蘇哲目前的精神力是35/50,第二次模擬時,他的精神力消耗僅為5,這讓他的模擬速度和精神力都得到了極大的提升。
蘇哲再次開啟天賦技能。
【逆向模擬!】
蘇哲大喝一聲。
【逆向模擬開始!】
【你現在所處的位置,是辦公室密室的大門。】
【你走進去。】
【玩偶在瘋狂的尖叫。】
【你戴上了老鼠麵紗。】
【你:女士,請你別激動。】
【玩偶:你是來幫我送東西的?】
【你:是的,你叫什麽名字?】
【玩偶:我,我忘了。
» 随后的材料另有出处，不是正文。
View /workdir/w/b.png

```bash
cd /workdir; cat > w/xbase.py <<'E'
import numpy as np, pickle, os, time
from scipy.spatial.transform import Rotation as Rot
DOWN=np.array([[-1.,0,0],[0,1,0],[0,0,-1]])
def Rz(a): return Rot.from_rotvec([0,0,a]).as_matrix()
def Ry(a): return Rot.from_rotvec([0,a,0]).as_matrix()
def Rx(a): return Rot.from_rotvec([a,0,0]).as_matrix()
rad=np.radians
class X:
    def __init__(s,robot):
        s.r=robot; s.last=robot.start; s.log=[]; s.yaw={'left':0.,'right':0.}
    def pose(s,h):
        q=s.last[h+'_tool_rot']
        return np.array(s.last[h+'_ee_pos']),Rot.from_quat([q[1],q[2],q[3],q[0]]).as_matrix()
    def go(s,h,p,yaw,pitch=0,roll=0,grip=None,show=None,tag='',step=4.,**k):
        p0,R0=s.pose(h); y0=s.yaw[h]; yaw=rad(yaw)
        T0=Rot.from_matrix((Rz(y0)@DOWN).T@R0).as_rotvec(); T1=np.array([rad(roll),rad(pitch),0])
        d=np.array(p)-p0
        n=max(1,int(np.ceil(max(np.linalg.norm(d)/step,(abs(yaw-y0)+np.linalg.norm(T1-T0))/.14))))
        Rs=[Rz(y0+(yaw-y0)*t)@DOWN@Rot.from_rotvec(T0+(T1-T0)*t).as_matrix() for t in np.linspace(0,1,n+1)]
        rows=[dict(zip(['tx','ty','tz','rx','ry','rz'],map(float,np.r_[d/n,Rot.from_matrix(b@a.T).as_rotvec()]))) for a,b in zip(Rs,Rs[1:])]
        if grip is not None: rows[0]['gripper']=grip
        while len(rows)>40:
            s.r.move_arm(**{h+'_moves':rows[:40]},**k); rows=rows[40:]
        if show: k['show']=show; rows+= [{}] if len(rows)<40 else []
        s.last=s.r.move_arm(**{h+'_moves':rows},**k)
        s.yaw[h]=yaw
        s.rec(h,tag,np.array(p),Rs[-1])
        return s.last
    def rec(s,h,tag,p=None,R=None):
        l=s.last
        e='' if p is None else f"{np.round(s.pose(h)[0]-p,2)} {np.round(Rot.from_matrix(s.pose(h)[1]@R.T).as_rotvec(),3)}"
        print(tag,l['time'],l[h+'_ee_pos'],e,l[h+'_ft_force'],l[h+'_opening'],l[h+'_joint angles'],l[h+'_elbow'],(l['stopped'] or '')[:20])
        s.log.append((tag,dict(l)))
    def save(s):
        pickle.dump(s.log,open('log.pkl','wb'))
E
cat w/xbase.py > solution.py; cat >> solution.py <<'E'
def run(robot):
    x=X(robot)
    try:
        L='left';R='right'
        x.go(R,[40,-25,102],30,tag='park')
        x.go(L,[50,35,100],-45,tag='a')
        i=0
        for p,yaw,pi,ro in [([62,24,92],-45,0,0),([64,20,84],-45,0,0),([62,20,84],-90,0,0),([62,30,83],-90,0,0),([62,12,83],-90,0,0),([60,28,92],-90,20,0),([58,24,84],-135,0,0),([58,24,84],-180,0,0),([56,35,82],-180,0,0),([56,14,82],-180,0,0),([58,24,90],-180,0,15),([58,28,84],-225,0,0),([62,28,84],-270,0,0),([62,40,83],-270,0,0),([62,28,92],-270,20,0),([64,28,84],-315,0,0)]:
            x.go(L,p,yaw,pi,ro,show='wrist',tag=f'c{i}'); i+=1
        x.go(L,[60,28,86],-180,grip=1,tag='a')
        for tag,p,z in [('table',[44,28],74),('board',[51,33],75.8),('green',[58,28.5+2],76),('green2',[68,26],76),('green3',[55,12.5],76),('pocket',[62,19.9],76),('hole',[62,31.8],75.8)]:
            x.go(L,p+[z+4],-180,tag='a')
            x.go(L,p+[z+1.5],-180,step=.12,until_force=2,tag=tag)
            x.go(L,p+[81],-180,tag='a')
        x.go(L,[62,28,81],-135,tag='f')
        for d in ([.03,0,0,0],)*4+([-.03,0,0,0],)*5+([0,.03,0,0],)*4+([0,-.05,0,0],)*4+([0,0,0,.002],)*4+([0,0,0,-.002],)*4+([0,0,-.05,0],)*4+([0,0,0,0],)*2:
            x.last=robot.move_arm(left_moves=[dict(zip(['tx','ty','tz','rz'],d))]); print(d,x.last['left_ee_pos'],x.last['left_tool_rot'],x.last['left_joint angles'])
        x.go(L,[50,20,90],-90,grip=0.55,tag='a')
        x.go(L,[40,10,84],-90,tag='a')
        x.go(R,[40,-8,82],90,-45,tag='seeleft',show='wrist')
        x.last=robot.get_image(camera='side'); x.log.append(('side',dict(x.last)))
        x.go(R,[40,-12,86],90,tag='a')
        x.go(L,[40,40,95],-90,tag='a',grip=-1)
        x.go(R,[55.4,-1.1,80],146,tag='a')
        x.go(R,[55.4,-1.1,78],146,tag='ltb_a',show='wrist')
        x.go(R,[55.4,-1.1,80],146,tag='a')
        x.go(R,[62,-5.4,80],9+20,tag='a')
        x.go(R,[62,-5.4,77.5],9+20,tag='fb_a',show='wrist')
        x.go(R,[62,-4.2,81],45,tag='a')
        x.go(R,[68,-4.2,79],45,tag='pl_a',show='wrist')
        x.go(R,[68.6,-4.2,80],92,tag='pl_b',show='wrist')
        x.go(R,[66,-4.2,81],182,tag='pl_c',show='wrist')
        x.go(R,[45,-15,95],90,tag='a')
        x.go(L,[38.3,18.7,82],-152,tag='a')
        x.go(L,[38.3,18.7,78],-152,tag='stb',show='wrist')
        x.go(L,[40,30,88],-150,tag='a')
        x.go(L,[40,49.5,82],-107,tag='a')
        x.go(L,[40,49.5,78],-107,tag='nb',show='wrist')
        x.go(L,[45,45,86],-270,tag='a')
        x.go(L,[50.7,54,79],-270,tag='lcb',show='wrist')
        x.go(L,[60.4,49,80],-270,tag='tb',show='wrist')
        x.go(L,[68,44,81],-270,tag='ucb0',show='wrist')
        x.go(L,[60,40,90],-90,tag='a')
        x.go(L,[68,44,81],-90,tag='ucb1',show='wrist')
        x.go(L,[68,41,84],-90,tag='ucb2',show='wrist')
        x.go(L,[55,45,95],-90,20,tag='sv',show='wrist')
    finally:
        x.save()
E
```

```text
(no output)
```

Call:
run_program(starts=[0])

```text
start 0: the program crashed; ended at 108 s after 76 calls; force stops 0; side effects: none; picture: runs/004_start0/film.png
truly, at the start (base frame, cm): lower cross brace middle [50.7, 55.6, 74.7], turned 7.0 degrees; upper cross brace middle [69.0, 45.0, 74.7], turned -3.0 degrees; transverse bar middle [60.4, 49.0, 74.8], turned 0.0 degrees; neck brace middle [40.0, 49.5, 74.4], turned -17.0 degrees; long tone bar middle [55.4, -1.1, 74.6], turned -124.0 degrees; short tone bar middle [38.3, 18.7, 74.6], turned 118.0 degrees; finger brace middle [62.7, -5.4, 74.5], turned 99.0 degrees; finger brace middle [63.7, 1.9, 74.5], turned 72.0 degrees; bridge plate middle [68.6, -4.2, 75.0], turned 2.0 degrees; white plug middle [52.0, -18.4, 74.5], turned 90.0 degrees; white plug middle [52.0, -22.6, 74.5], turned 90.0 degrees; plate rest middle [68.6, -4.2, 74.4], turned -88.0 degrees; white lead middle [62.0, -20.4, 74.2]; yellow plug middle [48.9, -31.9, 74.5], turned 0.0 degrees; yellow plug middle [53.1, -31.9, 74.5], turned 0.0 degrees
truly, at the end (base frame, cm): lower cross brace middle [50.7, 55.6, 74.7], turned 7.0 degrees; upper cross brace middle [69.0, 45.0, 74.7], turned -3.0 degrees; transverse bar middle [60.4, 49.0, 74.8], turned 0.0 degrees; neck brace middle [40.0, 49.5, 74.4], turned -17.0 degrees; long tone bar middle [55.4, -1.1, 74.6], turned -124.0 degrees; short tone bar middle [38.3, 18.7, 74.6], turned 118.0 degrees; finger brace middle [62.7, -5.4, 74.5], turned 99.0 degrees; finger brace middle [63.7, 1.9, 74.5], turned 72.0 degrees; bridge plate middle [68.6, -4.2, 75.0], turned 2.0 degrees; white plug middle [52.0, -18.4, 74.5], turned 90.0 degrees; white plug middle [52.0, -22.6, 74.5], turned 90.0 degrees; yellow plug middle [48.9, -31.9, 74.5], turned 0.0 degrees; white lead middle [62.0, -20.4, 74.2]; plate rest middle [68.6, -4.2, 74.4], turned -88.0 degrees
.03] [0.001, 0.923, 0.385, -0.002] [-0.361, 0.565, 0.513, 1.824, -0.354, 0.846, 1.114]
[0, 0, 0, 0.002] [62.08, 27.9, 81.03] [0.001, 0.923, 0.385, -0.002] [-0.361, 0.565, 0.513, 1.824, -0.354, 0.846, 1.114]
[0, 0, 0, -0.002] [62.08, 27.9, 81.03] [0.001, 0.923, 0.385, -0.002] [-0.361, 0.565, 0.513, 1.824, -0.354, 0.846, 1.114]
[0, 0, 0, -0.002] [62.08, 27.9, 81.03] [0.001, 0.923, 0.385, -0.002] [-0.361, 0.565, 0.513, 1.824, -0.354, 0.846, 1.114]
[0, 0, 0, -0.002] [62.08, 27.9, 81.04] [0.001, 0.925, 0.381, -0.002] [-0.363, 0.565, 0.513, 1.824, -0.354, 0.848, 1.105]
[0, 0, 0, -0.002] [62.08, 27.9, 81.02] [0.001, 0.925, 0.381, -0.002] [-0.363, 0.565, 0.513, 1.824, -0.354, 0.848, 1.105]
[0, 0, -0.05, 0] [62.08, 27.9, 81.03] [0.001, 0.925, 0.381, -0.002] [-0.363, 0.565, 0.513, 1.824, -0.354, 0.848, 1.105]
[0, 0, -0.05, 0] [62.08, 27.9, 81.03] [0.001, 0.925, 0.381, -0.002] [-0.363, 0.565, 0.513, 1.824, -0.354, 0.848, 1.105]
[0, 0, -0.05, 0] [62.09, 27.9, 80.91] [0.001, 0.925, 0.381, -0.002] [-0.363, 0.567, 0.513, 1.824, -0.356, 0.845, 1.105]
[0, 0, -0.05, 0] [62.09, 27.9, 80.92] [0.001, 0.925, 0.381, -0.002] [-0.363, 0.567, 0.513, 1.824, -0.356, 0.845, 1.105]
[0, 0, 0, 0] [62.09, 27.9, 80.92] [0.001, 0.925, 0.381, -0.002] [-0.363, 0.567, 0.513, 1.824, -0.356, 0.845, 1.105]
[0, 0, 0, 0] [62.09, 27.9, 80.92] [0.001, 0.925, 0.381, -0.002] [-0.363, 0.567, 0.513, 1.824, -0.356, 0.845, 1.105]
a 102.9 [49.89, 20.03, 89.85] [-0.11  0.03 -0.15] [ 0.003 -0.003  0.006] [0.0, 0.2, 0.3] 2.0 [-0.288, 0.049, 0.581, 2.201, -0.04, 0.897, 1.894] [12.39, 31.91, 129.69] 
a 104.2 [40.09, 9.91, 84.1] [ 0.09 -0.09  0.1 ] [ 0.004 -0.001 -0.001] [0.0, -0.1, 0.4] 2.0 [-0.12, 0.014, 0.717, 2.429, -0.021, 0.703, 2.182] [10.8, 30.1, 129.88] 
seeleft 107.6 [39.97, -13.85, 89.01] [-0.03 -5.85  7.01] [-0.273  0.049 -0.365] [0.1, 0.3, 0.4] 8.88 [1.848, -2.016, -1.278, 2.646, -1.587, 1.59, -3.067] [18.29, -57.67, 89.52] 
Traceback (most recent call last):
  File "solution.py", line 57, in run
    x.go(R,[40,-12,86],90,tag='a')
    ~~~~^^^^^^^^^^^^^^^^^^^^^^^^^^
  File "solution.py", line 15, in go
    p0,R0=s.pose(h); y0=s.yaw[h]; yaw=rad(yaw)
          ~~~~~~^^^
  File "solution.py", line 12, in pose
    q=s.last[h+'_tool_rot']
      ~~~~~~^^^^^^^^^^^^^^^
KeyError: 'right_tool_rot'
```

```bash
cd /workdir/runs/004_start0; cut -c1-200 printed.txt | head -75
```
】
【你:你知道兔兔是誰嗎?】
【玩偶:兔兔?我的女兒是兔兔。】
【你:兔兔現在在哪兒呢?】
【玩偶:她現在……你不是送貨小哥嗎,你打聽兔兔要幹什麽?】
【你:我是送貨的,有兔兔的信件。】
【玩偶:誰送給她的?】
【你:大學的醫務室。】
【玩偶:不會吧?不會吧?她早已經是個死人了,誰還送什麽東西給她啊?】
【玩偶在尖叫。】
【你的耳朵被震得在流血。】
【你的神智逐漸模糊。】
【你已經死了。】
【求生模擬結束!】
蘇哲睜開眼,若有所思。
老鼠麵紗人隻是一個普通的送貨員,他和那個母親接觸不多,用老鼠麵紗人的身份來溝通,也起不到太大的作用。
要是換成了一張蜘蛛麵紗的話,試試效果。
【逆向求生模擬開始!】
【你現在所處的位置,是在辦公室密室的大門前。】
【你走了進去。】
【玩偶在瘋狂的尖叫。】
【你戴著一副蜘蛛的麵紗。】
【玩偶看到你的樣子,更加激動。】
【是你,是你害死了我的孩子!】
【你:是不是搞錯了!】
【玩偶:沒錯,我女兒躲在治療房裏,被你像一隻小蟲子一樣捏死了。你不是一個有愛心的人,而是一個怪物,一個和醫務室裏的人一樣的怪物!】
【玩偶撲過來,把你的脖子扭斷了。】
【你眼前一片黑暗。】
【你已經死了。】
【求生模擬結束!】
蘇哲捂著鼻子,一臉後怕。
如今,這個玩偶的身份被確認,她就是“我”的媽媽。
“我”的死因已經基本可以肯定,“我”是被一位蜘蛛麵紗修理工當做一隻蟲子殺死的。
就像是自己在某次模擬中死去的那一幕一樣。
但也有一些是不靠譜的,隻是作為臨時的參考而已。
這有兩個原因,就是:
【原因一,玩偶的精神不正常,她說的話很有可能是胡言亂語,我隻能信一半。】
【原因二,“我”與“不可言喻”有過合作,按照血字日記的說法,她不可能被蜘蛛麵紗人一拳打爆。
而且,當她看到自己的時候,她就會認為自己是“我”。
這讓蘇哲有了一個更加大膽的想法。
事實上,自己現在所扮演的是一個完全不同的種類,既不是病人,也不是醫務工作者,而是和“我”是同一類。
所以,當自己詢問黎校醫,“我是不是和你一樣的人”時,他就給出了“是,又不是。”的答案。